What is color theory?

Color theory is the basis for the primary rules and guidelines that surround color and its use in creating aesthetically pleasing visuals. By understanding color theory basics, you can begin to parse the logical structure of color for yourself to create and use color palettes more strategically. The result means evoking a particular emotion, vibe, or aesthetic.

While there are many tools out there to help even the most inartistic of us to create compelling visuals, graphic design tasks require a little more background knowledge on design principles.

Take selecting the right color combination, for instance. It’s something that might seem easy at first but when you’re staring down a color wheel, you’re going to wish you had some information on what you’re looking at. In fact, brands of all sizes use color psychology to learn how color influences decision-making and affects design.

Understanding how colors work together, the impact they can have on mood and emotion, and how they change the look and feel of your website is critical to help you stand out from the crowd — for the right reasons.

From effective CTAs to sales conversions and marketing efforts, the right color choice can highlight specific sections of your website, make it easier for users to navigate, or give them a sense of familiarity from the first moment they click through.

But it’s not enough to simply select colors and hope for the best — from color theory to moods and schemes, finding the right HTML color codes, and identifying web-accessible colors for products and websites, the more you know about using color, the better your chances are for success.

Read on for our designer’s guide to color theory, color wheels, and color schemes for your site.

Color Theory 101

Let’s first go back to high school art class to discuss the basics of color.

Remember hearing about primary, secondary, and tertiary colors? They’re pretty important if you want to understand, well, everything else about color.

Circular color theory model with labels for primary colors, secondary colors, and tertiary colors

Primary Colors

Primary colors are those you can’t create by combining two or more other colors together.
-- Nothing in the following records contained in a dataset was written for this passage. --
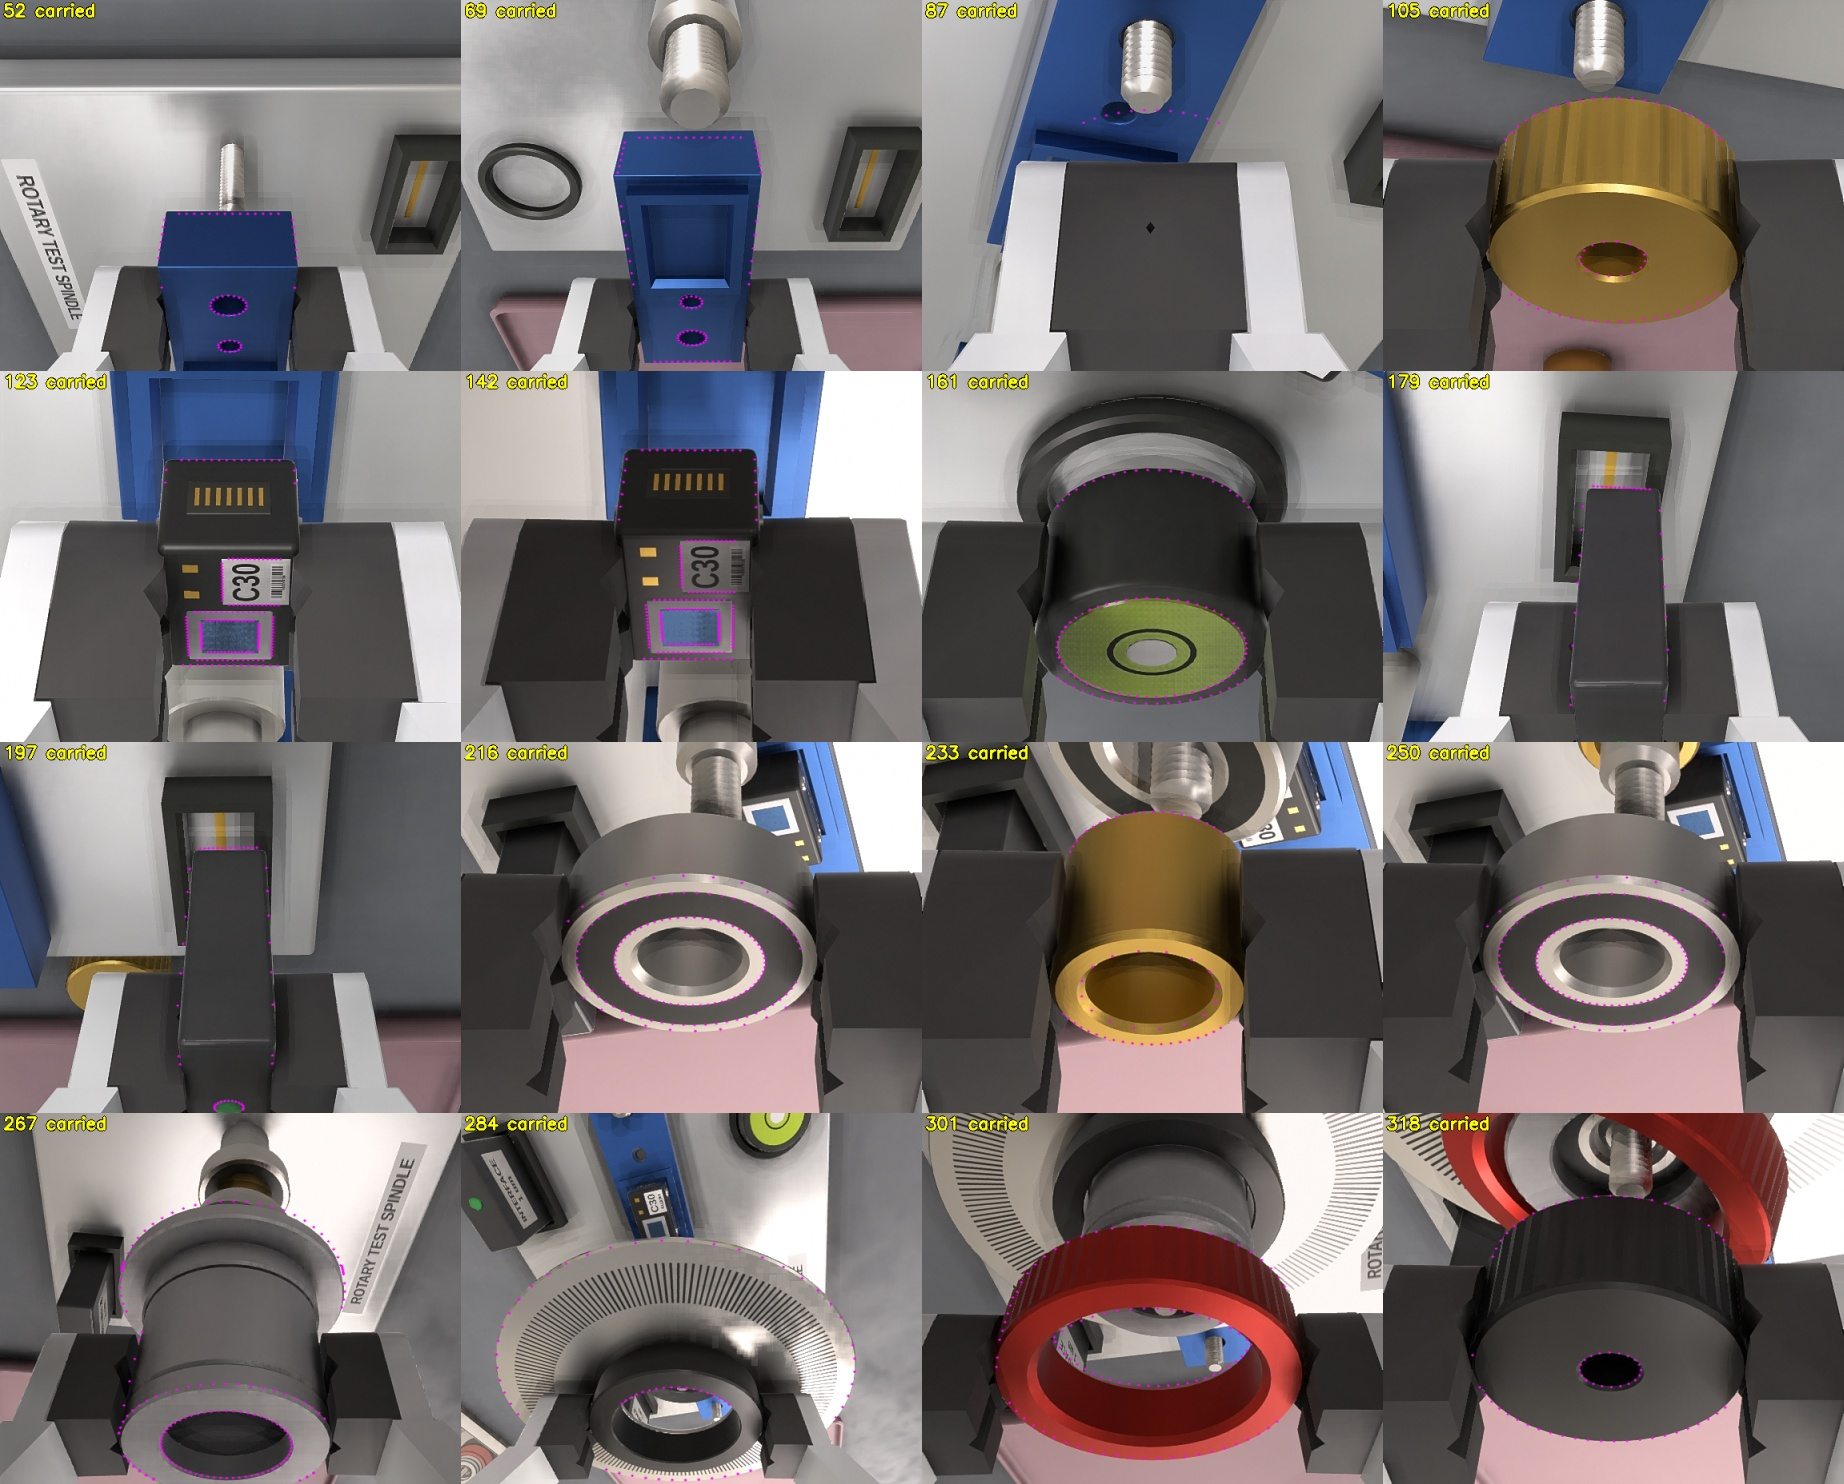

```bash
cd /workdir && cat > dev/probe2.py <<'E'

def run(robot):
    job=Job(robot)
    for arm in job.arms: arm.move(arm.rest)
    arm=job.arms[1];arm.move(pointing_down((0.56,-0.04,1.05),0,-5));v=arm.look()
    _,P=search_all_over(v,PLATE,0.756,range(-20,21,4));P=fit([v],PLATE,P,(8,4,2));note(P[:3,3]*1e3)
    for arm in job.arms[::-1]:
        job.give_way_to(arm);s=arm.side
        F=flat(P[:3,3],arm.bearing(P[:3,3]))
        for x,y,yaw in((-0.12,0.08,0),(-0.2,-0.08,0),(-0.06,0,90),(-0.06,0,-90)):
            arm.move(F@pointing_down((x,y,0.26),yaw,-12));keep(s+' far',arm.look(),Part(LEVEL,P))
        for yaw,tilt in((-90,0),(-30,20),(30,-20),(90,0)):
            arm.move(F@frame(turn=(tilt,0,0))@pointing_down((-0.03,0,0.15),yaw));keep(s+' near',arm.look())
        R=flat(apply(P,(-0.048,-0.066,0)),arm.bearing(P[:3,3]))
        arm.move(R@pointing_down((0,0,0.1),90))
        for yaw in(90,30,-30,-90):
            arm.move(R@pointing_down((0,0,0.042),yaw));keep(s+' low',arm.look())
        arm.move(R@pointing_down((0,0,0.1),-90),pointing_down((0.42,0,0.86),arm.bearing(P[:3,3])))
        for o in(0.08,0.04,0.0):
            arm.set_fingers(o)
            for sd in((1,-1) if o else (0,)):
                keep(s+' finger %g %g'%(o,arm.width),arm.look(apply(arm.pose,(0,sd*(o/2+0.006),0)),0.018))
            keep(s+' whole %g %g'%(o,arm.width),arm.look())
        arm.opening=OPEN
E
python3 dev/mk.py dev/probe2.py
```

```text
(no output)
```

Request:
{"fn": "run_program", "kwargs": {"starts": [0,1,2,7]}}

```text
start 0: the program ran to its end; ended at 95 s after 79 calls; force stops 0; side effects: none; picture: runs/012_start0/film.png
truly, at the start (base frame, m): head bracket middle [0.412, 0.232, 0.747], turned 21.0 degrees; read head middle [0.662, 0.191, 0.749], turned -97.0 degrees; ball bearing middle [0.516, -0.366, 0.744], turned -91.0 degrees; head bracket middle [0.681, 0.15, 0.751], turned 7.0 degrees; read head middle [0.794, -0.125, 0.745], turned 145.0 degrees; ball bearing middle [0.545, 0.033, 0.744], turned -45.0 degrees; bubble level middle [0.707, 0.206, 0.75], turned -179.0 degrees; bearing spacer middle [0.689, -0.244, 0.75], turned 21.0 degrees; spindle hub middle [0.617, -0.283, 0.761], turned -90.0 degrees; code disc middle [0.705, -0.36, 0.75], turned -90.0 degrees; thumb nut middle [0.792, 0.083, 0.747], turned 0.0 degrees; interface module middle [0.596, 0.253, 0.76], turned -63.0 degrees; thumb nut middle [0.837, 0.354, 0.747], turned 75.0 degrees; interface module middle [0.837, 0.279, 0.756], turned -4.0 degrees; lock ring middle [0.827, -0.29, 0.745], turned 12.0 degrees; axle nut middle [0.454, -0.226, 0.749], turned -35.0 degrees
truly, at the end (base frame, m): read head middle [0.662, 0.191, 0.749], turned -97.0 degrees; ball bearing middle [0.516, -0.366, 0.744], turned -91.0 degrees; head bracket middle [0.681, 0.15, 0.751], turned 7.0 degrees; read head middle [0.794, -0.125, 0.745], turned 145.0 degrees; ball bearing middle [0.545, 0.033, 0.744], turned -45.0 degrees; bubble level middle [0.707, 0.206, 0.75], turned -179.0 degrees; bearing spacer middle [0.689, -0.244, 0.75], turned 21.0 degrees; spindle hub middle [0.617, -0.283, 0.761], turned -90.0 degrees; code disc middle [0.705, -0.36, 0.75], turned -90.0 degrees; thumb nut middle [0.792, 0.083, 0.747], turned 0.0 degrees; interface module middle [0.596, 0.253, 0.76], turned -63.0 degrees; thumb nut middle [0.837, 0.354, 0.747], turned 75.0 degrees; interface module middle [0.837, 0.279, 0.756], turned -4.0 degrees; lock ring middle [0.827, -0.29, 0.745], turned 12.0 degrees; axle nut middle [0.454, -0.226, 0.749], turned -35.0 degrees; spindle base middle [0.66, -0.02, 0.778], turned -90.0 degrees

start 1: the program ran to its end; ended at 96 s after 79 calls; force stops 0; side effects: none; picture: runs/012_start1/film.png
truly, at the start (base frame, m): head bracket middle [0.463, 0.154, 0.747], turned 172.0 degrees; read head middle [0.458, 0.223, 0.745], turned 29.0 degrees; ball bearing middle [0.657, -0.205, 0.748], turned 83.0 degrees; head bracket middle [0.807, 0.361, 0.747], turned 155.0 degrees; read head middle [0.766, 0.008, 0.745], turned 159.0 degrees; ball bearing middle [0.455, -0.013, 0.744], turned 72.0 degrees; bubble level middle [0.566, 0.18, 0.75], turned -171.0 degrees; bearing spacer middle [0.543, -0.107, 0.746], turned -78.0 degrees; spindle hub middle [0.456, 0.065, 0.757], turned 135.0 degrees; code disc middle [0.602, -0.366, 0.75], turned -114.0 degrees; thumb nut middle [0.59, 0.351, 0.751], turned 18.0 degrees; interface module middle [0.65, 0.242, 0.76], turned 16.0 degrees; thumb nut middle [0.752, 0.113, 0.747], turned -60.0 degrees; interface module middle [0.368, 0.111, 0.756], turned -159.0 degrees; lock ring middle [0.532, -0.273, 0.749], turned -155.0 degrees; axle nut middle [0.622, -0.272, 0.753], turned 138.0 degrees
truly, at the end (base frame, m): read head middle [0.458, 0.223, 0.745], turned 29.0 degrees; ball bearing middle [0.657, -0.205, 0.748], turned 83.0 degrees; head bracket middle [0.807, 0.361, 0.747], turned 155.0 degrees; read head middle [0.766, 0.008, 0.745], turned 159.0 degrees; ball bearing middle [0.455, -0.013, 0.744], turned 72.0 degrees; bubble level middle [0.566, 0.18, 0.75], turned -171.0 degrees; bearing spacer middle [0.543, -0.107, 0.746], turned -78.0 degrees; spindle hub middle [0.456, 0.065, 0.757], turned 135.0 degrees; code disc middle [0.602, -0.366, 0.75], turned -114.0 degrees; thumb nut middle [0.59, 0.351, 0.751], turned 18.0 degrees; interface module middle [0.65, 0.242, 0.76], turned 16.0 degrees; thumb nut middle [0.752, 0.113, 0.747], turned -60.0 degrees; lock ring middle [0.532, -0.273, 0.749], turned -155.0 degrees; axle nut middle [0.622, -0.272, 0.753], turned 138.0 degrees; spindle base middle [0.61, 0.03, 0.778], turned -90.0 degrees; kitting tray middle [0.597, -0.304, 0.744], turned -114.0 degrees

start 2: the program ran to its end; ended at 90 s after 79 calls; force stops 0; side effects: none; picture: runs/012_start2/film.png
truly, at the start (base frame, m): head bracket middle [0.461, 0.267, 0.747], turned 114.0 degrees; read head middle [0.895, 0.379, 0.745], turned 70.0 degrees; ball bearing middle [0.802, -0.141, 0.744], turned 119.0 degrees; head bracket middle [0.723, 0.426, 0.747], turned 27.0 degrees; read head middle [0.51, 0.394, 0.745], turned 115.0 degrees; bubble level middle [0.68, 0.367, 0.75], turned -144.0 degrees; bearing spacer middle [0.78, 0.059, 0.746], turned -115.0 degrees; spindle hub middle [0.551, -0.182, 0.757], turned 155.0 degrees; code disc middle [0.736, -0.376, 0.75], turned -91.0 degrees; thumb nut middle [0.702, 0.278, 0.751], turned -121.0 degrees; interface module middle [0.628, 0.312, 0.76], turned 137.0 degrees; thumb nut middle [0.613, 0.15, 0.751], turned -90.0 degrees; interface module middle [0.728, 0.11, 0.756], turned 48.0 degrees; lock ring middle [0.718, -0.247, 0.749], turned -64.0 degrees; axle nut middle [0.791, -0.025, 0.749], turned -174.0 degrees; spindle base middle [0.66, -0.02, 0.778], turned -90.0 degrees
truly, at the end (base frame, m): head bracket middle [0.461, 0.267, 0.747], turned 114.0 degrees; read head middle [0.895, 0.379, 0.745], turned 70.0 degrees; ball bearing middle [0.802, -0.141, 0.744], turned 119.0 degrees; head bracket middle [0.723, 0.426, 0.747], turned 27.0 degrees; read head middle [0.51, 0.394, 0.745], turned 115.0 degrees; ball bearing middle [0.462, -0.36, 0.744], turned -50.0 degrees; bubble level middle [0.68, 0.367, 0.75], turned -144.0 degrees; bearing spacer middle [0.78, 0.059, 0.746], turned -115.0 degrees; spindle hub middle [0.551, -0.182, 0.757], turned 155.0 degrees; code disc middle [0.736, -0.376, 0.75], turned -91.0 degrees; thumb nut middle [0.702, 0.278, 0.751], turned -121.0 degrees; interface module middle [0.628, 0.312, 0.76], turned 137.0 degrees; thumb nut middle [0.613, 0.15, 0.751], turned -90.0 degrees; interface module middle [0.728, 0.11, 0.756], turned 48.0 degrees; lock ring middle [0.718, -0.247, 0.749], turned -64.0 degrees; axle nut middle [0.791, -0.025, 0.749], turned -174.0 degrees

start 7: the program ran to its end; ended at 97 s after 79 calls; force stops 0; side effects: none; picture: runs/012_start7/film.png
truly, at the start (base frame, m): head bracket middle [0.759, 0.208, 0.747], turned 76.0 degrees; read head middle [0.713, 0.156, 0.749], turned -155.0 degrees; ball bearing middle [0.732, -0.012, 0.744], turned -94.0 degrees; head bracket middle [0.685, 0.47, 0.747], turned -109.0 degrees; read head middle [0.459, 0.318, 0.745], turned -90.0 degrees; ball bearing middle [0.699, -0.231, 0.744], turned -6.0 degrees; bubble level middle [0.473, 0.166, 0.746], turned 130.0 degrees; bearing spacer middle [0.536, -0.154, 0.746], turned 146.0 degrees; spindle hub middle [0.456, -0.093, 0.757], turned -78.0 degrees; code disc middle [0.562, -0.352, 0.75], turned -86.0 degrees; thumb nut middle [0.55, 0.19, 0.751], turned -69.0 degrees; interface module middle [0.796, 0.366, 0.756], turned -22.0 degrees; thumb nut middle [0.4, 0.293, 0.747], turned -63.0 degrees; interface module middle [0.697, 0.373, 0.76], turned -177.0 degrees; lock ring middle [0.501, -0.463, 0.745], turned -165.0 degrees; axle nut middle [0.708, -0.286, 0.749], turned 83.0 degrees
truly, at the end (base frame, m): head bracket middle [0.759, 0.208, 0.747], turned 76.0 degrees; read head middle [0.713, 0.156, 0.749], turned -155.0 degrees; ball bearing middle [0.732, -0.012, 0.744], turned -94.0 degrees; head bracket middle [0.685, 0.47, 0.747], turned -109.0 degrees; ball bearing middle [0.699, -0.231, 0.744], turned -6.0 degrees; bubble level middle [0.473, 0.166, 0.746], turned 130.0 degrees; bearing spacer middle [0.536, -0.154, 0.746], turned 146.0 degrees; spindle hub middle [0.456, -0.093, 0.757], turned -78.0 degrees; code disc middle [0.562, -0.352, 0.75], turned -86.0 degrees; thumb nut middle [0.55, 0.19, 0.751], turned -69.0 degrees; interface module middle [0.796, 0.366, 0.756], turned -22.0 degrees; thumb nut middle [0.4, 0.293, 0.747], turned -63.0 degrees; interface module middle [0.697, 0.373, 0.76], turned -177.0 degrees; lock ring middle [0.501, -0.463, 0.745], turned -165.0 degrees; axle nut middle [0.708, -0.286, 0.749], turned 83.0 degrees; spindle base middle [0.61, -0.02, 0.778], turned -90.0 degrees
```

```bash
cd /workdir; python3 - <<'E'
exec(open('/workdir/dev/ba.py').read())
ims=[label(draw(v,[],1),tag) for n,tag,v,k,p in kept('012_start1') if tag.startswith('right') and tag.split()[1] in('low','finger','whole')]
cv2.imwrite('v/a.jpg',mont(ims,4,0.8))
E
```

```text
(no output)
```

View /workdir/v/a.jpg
They’re a lot like prime numbers, which can’t be created by multiplying two other numbers together.

There are three primary colors:

Think of primary colors as your parent colors, anchoring your design in a general color scheme. Any one or combination of these colors can give your brand guardrails when you move to explore other shades, tones, and tints (we’ll talk about those in just a minute).

When designing or even painting with primary colors, don’t feel restricted to just the three primary colors listed above. Orange isn’t a primary color, for example, but brands can certainly use orange as their dominant color (as we at HubSpot know this quite well).

Knowing which primary colors create orange is your ticket to identifying colors that might go well with orange — given the right shade, tone, or tint. This brings us to our next type of color …

Secondary Colors

Secondary colors are the colors that are formed by combining any two of the three primary colors listed above. Check out the color theory model above — see how each secondary color is supported by two of the three primary colors?

There are three secondary colors: orange, purple, and green. You can create each one using two of the three primary colors. Here are the general rules of secondary color creation:

  • Red + Yellow = Orange
  • Blue + Red = Purple
  • Yellow + Blue = Green

Keep in mind that the color mixtures above only work if you use the purest form of each primary color. This pure form is known as a color’s hue, and you’ll see how these hues compare to the variants underneath each color in the color wheel below.

Tertiary Colors

Tertiary colors are created when you mix a primary color with a secondary color.

From here, color gets a little more complicated, and if you want to learn how the experts choose color in their design, you’ve got to first understand all the other components of color.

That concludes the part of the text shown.